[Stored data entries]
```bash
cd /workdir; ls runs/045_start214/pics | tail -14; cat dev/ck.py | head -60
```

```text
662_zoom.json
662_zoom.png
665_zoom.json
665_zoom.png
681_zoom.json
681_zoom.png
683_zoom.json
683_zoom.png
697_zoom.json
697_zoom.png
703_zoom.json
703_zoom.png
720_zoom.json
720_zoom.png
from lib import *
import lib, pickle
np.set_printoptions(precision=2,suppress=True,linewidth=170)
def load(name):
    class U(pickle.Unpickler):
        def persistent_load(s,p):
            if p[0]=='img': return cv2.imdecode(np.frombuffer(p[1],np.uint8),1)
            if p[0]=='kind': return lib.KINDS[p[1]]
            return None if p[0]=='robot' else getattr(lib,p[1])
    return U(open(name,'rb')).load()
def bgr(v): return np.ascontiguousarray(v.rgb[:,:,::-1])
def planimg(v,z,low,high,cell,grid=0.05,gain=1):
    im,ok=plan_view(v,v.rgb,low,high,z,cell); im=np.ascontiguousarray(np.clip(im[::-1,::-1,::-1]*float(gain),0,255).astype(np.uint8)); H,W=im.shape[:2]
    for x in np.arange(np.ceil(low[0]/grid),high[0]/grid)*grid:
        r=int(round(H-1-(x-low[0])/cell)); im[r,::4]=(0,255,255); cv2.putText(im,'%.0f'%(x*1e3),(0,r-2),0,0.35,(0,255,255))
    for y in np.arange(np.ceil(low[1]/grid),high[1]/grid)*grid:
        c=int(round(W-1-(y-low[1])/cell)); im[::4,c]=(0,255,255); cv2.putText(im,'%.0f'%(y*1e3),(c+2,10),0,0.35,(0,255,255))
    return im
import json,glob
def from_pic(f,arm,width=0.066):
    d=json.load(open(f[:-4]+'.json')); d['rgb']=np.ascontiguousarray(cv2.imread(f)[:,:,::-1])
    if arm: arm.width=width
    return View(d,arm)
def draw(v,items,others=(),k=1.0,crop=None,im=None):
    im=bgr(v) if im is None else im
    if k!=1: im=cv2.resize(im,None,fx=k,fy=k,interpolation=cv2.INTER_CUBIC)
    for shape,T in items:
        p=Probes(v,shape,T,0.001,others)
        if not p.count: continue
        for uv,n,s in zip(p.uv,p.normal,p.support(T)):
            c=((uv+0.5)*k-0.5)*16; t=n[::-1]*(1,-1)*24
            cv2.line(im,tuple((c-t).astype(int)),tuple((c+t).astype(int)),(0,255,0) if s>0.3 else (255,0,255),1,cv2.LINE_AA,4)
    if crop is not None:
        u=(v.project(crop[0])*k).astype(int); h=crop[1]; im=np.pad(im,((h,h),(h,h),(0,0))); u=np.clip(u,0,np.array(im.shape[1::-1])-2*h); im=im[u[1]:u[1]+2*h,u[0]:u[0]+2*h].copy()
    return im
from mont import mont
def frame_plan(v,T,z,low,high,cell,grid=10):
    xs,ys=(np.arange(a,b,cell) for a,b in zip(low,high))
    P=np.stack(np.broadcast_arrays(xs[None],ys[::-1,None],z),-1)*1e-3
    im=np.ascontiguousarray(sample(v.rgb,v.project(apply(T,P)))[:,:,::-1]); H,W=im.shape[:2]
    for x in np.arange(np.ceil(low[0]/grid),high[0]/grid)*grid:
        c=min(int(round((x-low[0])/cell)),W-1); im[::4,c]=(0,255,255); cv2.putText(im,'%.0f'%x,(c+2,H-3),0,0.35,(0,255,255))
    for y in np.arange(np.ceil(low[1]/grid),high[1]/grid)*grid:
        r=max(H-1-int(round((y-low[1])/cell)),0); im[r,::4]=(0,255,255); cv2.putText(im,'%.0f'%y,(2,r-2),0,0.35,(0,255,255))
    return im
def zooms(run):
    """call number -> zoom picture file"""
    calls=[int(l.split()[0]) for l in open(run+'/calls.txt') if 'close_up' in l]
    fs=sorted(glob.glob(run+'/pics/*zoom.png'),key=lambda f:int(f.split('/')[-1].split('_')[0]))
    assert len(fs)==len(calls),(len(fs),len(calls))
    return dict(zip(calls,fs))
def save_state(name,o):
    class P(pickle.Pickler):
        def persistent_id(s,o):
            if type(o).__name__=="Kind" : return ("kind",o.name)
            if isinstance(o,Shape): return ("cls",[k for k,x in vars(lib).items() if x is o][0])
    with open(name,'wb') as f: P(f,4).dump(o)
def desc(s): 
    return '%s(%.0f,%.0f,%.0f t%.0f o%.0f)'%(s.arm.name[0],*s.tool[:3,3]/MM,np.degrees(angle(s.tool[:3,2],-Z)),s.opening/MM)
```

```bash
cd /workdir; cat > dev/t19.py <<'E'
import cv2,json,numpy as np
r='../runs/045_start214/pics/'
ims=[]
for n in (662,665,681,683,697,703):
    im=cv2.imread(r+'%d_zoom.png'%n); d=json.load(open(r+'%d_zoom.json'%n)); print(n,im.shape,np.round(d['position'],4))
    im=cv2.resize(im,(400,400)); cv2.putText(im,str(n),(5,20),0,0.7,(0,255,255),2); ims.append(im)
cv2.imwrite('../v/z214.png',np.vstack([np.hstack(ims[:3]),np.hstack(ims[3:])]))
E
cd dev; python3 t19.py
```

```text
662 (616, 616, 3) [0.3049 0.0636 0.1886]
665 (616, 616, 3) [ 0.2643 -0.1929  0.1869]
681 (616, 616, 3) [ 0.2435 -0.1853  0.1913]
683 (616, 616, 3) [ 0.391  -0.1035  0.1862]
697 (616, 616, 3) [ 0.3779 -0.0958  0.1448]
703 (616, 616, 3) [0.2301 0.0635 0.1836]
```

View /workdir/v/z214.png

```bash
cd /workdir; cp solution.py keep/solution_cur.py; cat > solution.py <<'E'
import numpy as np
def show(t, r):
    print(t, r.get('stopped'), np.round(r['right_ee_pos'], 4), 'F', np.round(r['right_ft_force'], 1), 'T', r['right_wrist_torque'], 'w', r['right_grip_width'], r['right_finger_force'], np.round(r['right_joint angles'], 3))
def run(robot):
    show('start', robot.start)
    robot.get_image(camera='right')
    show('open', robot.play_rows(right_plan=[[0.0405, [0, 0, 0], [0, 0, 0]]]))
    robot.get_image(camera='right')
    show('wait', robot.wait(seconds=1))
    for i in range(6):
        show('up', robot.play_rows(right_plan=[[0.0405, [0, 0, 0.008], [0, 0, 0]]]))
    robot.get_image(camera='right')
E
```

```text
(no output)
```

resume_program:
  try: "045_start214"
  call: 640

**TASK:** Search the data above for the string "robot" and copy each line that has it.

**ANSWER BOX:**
            return None if p[0]=='robot' else getattr(lib,p[1])
def run(robot):
    show('start', robot.start)
    robot.get_image(camera='right')
    show('open', robot.play_rows(right_plan=[[0.0405, [0, 0, 0], [0, 0, 0]]]))
    robot.get_image(camera='right')
    show('wait', robot.wait(seconds=1))
        show('up', robot.play_rows(right_plan=[[0.0405, [0, 0, 0.008], [0, 0, 0]]]))
    robot.get_image(camera='right')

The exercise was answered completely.